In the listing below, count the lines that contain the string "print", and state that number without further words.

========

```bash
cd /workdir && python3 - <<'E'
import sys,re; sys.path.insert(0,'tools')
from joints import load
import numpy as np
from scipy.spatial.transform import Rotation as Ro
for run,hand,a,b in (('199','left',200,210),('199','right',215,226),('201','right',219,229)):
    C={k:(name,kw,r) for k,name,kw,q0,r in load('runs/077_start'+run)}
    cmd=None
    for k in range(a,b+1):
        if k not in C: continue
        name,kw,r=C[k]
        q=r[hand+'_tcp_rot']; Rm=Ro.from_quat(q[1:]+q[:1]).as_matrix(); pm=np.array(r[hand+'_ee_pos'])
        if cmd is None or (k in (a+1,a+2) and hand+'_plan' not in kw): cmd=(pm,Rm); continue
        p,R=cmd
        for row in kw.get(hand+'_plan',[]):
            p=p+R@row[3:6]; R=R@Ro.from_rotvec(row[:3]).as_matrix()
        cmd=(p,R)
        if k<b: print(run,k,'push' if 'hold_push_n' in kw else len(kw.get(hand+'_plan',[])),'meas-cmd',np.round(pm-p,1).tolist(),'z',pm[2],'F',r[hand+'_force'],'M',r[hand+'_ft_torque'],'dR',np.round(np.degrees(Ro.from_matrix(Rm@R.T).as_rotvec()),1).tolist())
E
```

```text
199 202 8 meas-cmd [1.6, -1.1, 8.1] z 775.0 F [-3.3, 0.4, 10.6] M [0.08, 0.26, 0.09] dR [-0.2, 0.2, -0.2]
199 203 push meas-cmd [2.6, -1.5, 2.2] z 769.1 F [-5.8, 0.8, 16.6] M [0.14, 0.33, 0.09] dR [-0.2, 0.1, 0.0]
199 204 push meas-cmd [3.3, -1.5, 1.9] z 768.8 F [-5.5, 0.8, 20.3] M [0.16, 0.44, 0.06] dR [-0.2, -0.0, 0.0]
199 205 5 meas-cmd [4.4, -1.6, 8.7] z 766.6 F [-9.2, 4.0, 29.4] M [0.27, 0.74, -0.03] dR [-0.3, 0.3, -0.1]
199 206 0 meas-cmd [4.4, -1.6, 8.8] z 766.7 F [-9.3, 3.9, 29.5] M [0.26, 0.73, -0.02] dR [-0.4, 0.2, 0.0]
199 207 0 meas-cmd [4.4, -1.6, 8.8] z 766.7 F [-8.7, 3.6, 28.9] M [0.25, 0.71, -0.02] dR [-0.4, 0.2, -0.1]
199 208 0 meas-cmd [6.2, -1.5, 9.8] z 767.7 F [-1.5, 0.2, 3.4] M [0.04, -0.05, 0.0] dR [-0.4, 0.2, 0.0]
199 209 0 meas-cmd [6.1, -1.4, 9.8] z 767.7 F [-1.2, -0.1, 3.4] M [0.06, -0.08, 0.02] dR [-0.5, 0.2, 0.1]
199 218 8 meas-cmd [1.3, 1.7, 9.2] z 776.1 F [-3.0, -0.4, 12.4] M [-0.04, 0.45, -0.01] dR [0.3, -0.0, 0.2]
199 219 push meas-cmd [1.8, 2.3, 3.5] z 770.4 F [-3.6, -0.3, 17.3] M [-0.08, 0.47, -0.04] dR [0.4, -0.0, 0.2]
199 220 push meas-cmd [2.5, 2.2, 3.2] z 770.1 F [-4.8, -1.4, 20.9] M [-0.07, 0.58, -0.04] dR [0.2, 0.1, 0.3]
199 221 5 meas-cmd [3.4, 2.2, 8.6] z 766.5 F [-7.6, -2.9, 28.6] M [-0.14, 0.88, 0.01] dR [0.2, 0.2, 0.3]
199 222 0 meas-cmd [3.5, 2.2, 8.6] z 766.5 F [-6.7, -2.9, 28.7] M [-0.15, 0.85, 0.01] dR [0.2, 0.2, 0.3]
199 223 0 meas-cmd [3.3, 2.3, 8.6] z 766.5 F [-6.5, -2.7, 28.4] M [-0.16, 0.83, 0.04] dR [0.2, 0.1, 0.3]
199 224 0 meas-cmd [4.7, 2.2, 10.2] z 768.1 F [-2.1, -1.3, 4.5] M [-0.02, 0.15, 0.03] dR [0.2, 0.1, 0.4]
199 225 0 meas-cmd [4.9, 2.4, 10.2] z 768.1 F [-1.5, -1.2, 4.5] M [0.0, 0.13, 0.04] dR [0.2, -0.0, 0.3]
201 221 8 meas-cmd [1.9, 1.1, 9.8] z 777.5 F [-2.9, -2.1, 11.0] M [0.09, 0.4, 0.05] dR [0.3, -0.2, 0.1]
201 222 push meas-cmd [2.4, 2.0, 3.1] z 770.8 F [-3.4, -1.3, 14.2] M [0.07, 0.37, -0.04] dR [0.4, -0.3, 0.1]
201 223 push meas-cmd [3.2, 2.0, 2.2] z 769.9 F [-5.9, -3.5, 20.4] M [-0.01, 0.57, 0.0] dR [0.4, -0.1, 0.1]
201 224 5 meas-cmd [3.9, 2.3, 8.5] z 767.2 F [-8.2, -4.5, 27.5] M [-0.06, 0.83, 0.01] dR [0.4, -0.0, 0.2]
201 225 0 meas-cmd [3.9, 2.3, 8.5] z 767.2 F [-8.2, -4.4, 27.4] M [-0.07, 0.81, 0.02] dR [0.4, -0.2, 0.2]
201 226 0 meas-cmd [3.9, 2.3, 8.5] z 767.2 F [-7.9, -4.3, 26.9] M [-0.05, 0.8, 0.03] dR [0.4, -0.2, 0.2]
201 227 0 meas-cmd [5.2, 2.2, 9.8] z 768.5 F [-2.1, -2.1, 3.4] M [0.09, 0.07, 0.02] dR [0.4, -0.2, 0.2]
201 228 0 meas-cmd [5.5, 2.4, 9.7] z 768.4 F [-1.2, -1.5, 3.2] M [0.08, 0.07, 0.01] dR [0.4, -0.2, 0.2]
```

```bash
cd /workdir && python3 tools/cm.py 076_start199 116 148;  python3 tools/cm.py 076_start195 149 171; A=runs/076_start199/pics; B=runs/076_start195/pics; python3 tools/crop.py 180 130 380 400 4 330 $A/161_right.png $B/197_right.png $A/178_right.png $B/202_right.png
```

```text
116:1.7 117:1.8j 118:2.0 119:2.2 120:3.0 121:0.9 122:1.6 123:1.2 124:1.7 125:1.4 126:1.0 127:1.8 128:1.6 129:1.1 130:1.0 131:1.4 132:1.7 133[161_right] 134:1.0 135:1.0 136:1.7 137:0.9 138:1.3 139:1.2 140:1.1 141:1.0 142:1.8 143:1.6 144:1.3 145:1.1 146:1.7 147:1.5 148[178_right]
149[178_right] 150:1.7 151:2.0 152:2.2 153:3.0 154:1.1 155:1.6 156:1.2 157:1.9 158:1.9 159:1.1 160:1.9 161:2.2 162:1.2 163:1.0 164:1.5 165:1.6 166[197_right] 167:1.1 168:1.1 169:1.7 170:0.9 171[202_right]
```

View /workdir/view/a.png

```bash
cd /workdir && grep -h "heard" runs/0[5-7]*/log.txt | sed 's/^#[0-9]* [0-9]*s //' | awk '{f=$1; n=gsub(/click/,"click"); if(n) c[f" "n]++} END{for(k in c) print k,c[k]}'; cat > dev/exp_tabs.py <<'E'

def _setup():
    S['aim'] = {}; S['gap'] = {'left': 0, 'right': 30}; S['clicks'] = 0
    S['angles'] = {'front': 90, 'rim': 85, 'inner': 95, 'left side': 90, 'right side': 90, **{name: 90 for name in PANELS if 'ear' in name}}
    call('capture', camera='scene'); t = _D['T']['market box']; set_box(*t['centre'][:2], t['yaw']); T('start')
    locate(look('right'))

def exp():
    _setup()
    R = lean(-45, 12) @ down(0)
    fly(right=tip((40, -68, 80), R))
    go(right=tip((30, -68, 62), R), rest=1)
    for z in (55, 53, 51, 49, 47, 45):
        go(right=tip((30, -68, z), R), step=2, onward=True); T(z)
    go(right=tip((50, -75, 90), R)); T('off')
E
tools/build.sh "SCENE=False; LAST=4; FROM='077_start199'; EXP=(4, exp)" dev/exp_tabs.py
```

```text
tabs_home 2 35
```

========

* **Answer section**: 2